Unterstützt vom Bioland-Verband, vor allem aber angespornt von der Nachfrage des hiesigen Gastronomen vom Gasthof Stegmühle, ob er ihm nicht regelmäßig regionales Biorindfleisch für seinen Gasthof liefern könne, habe er begonnen, Weiß-Blaue-Belgier als Fleischrasse in seine Braunviehherde einzukreuzen und so sowohl die reinrassigen männlichen Kälber als auch die weiblichen Kreuzungstiere selber großzuziehen und zu vermarkten.

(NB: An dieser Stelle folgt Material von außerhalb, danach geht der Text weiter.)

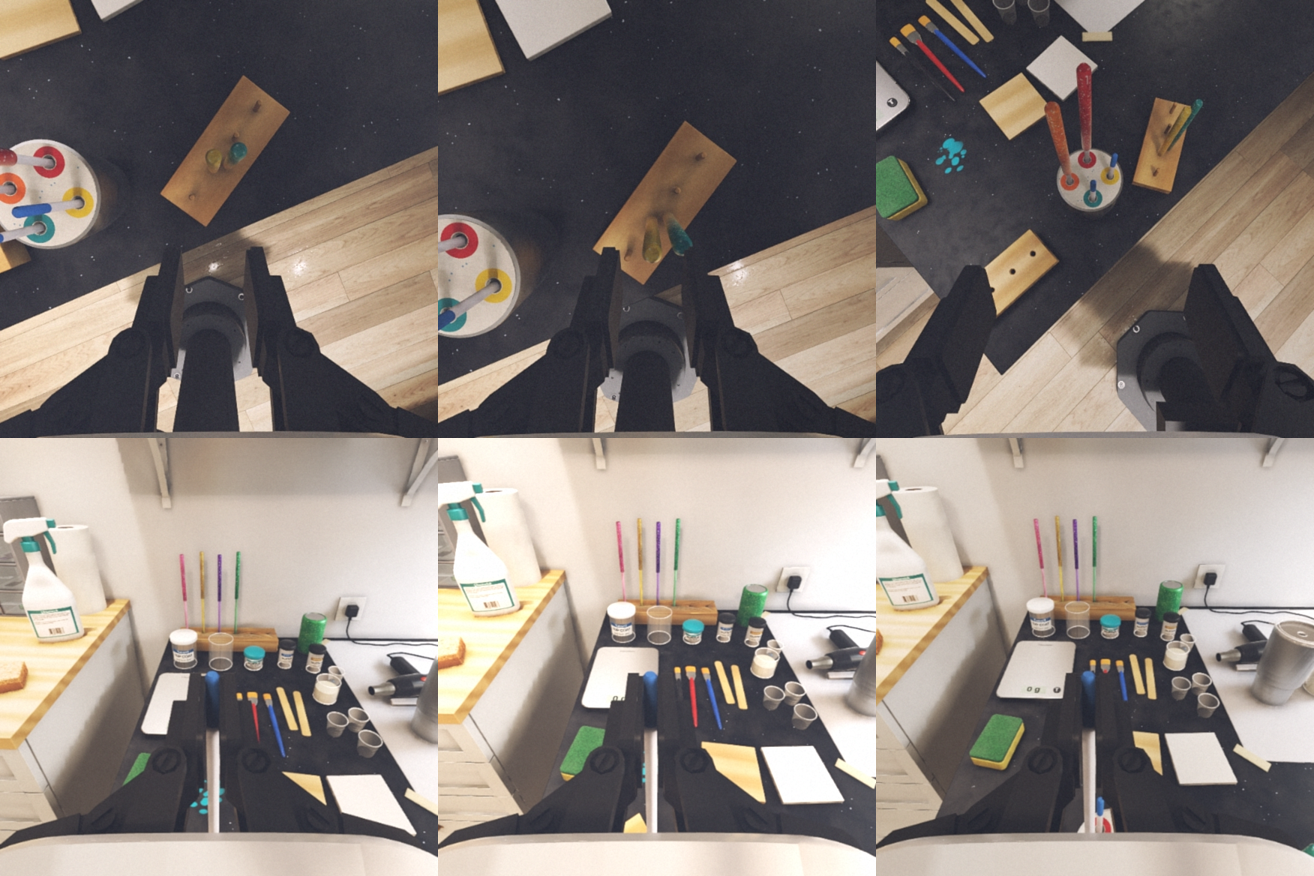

„Damals hat uns Corona in die Hände gespielt, die Fleischvermarktung war quasi ein Selbstläufer“, meint Filser. Denn zusätzlich zum Gasthof, der während des Lockdowns Essen „to go“ verkauft hat, konnte Michael Filser sein Kalbfleisch auch noch über den benachbarten Edeka-Markt vermarkten.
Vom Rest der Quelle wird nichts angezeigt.